When Strangers Marry: A truly pointless re-working of Only In Your Arms. So pointless, this is the only Kleypas book I haven’t bothered finishing. D

Worth Any Price: Hero beats off to picture of heroine, there’s a flimsy excuse of a suspense plot, and everybody in the book sweats constantly and profusely. No, seriously: everybody seems to remain in a perpetual state of moistness in this book. There, I believe I covered everything of note. No, wait, one more thing: the hero’s excuse for why he has problems with physical intimacy? Incredibly stupid. So stupid, I actually said out loud “THAT’S IT? Get over it, ya goddamn pussy.” The third installment of the Bow Street Runner trilogy. C-

Again the Magic: I’ll repeat for the heroine of this book what I said about the hero in Worth Any Price: GET OVER IT, YA GODDAMN PUSSY. I really dug the prologue, though—pity the hero transformed from a genuinely sweet beta type into another cookie-cutter growling asshole alpha, indistinguishable from the ocean of growling asshole alphas that chokes romance novel-dom. The secondary romance involving the heroine’s younger sister single-handedly saves this book, despite its very, very modern take on alcholism. B-

Secrets of a Summer Night: I really, really liked this book, and I really, really liked the heroine. I don’t get why people were all, like, “OH MY GOD the heroine is such a bitchy snob!” How ‘bout this for an idea: people back then were incredibly, bitchily snobby about meaningless shit like social position. People today are incredibly, bitchily snobby about meaningless shit like social position. The heroine grew out of it and learned to love the hero despite her assheaded prejudices, which is pretty damn awesome. Also: I appreciated how the heroine likes pretty, shiny things. I am heartily sick of the swarms of saintly heroines whose complete lack of materialism is somehow an indication of superior moral fiber. Feh. B+ (verging on A-)

Comments are Closed

  1. 1
    Meljean says:

    It took me ten minutes to get past the “ass-pee”—I was laughing so hard I couldn’t get past it, and then couldn’t resist reading it again each time I sobered up. 

    *wipes away tears*

    Anyway, I haven’t read all of these, but I agree with your grades for the the ones I have—she’s been all A/B range for me.

  2. 2
    Rosario says:

    I’m reading Secrets of a Summer Night right now and it’s great. I adore Annabelle.

  3. 3
    Kristin says:

    Based on your lightning reviews, I have been reading Lisa Kleypas ‘til my eyes fall out.  I wholeheartedly agree with your grade for “Where Dreams Begin.”

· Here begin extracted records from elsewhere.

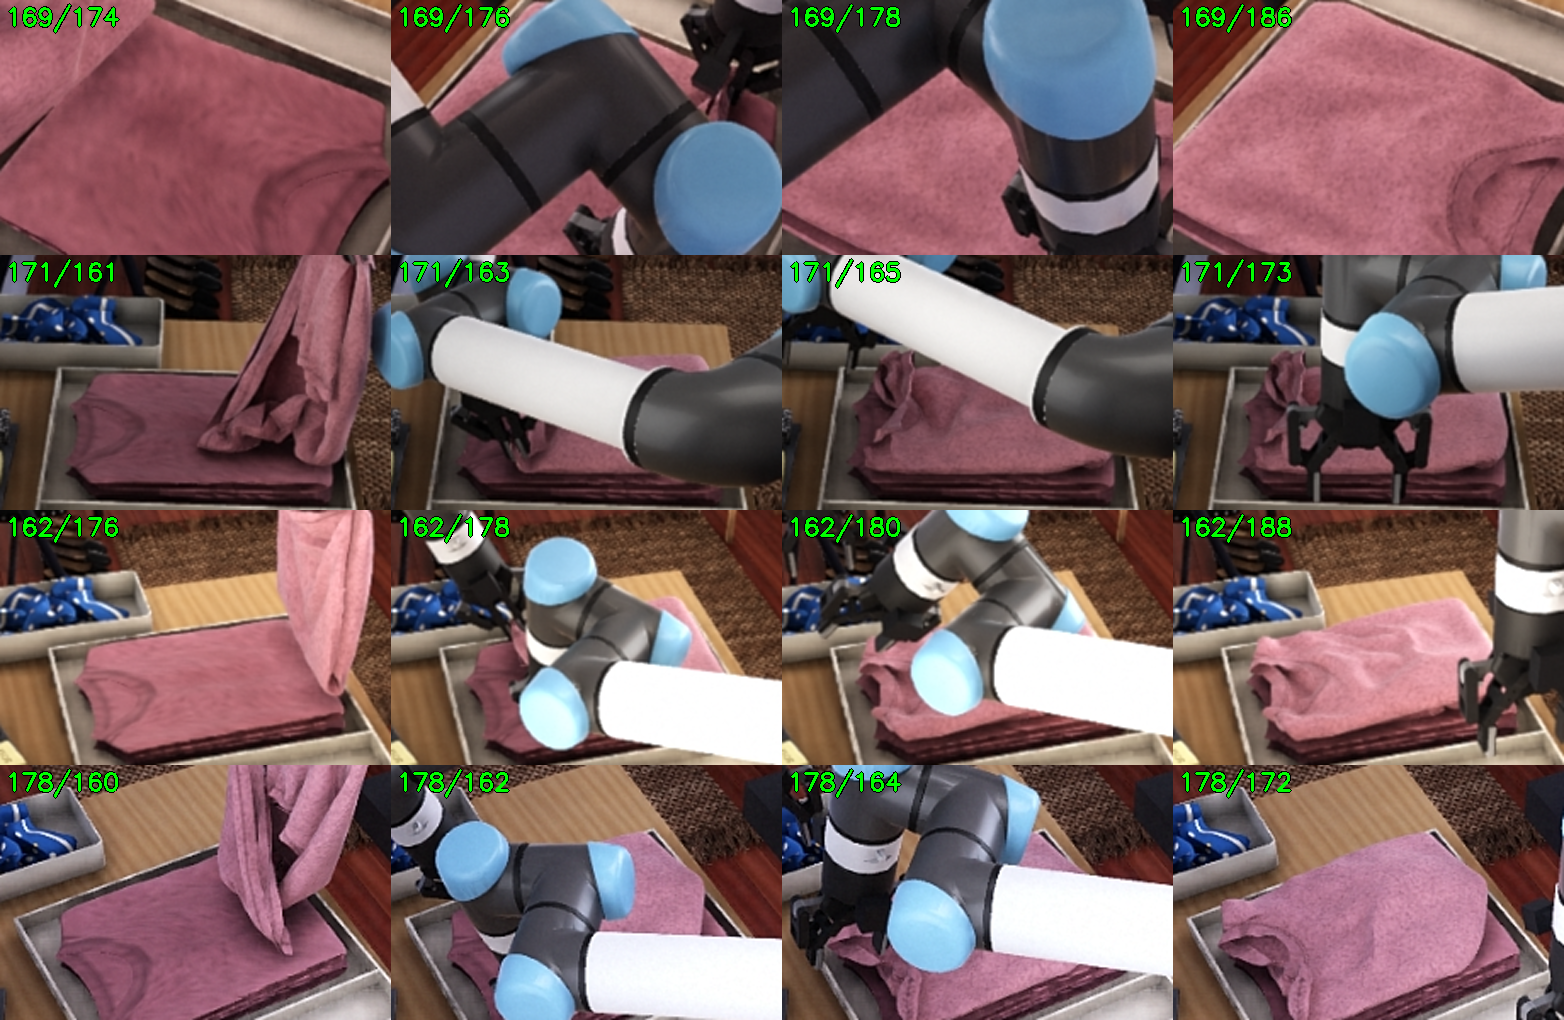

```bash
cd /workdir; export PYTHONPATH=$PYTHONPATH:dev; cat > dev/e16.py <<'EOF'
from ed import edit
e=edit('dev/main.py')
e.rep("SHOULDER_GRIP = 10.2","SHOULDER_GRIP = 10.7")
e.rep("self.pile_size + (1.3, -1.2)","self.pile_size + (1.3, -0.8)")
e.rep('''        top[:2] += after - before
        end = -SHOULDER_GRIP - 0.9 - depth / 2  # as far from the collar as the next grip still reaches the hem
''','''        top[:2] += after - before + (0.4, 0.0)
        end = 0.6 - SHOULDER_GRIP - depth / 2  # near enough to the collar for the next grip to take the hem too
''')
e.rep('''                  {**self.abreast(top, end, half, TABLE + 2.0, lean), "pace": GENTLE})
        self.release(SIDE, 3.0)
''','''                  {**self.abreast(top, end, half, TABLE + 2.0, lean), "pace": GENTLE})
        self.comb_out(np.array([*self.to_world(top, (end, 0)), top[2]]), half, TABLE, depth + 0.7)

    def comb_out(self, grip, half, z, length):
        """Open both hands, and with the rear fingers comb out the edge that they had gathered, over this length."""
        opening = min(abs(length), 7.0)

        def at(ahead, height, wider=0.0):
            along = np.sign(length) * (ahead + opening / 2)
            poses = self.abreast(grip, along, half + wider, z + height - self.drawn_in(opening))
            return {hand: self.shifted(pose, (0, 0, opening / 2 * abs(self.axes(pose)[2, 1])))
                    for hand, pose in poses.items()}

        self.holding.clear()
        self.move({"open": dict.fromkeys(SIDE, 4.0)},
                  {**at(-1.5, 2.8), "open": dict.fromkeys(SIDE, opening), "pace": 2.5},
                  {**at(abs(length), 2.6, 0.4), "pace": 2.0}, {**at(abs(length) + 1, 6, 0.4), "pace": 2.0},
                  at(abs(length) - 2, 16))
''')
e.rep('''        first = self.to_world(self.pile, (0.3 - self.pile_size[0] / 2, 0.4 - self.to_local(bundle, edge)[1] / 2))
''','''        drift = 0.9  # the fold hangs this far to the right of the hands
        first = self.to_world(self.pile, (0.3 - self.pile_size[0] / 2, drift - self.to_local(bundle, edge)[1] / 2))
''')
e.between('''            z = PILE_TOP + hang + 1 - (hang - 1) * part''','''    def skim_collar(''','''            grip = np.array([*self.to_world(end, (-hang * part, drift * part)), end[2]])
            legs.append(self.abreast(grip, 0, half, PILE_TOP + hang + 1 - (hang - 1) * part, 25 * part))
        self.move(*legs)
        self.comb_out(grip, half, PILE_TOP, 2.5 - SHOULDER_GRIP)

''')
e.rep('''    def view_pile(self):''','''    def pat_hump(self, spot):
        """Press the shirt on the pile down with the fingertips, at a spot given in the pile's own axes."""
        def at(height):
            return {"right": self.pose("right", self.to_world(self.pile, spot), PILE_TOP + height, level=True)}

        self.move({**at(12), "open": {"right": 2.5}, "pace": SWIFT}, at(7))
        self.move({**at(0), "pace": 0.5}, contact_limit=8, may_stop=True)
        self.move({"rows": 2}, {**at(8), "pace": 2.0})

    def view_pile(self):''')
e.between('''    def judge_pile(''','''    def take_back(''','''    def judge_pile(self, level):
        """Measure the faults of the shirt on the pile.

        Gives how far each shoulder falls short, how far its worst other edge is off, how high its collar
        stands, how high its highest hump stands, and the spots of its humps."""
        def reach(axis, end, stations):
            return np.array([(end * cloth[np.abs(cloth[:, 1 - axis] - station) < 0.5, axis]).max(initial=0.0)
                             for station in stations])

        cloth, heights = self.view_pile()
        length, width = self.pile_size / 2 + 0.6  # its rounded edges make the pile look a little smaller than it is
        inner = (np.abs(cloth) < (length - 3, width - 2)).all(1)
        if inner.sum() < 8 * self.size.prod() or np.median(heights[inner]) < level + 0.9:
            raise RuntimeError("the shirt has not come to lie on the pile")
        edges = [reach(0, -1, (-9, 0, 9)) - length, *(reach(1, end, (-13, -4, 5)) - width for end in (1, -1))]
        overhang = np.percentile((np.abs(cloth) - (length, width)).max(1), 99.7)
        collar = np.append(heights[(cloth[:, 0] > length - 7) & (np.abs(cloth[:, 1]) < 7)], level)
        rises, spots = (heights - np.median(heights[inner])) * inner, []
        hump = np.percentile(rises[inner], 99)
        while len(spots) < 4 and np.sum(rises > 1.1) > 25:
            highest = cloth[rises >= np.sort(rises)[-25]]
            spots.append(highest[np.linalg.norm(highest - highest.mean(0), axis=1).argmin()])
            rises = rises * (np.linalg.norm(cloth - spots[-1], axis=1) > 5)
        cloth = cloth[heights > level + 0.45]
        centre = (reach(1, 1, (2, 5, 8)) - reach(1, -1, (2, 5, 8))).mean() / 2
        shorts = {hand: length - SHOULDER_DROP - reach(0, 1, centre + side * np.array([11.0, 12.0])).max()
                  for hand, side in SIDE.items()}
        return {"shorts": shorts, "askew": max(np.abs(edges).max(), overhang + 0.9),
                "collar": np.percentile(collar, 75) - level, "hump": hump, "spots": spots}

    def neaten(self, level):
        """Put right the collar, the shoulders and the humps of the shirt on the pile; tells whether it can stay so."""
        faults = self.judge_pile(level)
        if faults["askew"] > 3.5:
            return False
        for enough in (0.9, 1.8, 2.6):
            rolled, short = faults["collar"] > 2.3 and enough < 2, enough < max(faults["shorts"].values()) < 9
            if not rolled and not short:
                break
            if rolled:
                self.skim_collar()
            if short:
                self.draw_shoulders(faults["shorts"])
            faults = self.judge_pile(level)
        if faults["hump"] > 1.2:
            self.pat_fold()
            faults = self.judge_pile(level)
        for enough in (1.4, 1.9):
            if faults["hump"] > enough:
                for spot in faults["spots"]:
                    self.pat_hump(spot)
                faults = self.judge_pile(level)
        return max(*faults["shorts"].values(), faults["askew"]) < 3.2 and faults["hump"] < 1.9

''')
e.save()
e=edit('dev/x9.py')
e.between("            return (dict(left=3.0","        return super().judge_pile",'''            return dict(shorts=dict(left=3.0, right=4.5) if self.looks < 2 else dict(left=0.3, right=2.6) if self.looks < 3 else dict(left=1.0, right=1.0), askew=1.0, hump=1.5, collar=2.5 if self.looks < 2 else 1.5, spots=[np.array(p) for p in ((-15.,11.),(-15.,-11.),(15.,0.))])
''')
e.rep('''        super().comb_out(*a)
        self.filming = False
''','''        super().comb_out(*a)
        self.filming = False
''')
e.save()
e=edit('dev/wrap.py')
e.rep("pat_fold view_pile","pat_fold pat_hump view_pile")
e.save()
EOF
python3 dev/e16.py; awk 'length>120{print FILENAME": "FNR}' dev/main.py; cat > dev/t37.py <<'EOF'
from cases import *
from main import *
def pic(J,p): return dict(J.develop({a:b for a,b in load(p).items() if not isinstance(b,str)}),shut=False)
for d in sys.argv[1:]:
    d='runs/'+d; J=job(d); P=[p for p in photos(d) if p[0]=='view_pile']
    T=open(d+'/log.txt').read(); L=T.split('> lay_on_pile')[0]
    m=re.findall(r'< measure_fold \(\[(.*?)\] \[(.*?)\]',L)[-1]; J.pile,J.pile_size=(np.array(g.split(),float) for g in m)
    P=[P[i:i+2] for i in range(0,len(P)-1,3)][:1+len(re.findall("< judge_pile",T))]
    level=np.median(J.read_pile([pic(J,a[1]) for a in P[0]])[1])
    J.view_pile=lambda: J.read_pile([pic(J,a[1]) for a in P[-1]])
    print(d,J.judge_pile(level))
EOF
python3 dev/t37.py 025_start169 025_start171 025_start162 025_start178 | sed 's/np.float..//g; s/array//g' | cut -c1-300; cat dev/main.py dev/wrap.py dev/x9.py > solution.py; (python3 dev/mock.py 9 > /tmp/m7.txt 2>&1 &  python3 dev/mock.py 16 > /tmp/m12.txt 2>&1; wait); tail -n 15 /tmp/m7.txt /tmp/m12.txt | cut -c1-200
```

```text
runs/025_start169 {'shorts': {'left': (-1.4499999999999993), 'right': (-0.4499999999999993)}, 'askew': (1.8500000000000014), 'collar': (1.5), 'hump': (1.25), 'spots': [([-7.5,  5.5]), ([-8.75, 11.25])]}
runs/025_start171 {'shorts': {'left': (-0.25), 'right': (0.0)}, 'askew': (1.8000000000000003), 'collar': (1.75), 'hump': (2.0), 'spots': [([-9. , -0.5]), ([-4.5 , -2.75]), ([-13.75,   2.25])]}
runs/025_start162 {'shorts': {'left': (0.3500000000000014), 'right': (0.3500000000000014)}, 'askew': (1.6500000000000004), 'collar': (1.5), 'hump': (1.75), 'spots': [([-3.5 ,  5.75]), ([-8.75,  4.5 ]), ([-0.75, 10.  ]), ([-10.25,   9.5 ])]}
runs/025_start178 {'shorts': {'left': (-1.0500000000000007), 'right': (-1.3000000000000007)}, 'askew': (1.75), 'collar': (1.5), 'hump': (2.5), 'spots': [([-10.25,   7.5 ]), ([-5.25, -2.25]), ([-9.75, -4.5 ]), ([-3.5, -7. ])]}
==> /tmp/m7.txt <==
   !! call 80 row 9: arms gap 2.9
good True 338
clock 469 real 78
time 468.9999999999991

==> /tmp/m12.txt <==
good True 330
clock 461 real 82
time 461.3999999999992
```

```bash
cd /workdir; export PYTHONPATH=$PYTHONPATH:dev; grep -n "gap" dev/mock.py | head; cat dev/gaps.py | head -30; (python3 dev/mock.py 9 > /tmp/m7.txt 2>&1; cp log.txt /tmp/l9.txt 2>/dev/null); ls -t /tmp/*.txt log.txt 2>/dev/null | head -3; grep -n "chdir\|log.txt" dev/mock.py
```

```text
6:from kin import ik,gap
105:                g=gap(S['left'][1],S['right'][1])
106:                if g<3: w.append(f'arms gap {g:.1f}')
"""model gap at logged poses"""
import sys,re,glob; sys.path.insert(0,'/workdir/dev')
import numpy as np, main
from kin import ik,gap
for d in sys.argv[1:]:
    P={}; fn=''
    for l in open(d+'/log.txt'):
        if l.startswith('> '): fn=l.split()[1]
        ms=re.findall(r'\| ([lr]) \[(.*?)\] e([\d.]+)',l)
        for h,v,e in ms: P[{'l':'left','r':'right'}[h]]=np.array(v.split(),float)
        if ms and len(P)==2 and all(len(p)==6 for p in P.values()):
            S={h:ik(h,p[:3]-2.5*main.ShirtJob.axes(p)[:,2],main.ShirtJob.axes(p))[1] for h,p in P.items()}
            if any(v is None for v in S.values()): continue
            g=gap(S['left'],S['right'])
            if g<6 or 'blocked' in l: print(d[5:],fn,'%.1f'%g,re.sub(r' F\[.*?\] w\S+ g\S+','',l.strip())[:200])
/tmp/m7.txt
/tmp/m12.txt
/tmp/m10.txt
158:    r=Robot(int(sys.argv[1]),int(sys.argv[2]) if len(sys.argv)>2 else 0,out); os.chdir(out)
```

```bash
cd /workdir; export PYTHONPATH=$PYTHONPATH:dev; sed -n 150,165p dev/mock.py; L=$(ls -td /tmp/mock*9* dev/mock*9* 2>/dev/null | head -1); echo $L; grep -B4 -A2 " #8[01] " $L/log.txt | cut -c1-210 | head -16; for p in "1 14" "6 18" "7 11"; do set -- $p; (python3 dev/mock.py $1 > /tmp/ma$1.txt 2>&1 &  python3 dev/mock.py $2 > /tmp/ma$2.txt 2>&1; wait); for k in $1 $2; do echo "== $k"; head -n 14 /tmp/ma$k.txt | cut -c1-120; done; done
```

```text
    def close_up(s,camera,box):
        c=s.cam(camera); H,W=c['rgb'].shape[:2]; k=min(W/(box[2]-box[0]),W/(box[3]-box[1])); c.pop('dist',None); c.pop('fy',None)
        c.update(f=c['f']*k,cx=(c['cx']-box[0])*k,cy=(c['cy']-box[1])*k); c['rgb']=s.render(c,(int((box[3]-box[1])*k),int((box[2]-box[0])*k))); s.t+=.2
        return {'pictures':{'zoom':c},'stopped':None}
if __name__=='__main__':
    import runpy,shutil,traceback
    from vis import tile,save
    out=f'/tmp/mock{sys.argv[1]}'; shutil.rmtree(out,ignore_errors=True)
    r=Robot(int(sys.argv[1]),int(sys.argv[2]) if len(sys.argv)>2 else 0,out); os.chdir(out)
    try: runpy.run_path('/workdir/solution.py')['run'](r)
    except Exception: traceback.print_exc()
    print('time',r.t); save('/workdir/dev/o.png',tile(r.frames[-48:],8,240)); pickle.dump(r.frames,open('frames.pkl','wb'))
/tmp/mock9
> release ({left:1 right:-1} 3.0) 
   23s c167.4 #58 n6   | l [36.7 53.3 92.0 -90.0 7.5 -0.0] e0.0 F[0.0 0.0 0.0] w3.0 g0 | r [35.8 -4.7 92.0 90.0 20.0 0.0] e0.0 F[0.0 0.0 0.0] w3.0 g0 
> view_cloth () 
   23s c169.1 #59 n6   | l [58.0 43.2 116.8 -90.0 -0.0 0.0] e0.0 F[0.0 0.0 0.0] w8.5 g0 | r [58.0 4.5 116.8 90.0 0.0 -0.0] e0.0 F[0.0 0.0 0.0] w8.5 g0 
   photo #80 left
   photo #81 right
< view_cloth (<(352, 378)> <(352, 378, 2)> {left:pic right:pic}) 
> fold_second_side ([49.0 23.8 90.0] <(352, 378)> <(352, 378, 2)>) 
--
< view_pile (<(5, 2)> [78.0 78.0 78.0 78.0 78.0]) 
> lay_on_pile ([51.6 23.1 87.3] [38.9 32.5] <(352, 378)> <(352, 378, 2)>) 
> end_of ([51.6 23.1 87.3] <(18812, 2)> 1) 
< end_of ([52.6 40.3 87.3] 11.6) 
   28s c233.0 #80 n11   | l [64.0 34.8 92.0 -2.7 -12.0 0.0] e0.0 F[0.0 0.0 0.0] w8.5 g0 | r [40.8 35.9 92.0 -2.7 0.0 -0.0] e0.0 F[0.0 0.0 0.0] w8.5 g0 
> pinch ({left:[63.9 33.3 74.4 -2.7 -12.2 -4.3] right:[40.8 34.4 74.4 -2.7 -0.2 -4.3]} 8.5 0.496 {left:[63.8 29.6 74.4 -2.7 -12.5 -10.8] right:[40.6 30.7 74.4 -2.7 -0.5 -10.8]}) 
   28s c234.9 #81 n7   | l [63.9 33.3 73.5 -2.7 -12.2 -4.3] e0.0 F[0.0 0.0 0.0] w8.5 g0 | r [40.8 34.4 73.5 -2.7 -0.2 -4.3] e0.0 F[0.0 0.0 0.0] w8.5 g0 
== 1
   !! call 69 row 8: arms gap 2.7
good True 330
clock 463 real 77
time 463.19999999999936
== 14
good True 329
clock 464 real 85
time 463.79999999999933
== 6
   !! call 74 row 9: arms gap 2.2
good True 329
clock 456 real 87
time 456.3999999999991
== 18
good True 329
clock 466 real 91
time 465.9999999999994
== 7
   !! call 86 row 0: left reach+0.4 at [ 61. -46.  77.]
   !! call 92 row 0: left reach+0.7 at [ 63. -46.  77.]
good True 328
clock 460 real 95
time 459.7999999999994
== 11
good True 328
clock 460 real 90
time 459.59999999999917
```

    Personally, I am not sure why Ms. Kleypas felt the need to continue the book after the wedding scene.  I remember thinking “what else needs to be wrapped up here??” 

    I thought Zach had shown how much he loved Holly already…did we really need some sappy illness thing to make it even MORE apparent?

    But, this was my favorite so far of Ms. Kleypas’s books.  Thanks for pointing me in her direction…

  4. 4
    Julie Blue says:

    What did I miss!?!?!?  Ass-pee for the chick that loses her memory?  The only ass I remember is in Suddenly You when there is a badly-timed finger in the ass….or maybe that was were Amanda loses her baby and he does the OB/GYN thing with her legs over the arms of a chair. 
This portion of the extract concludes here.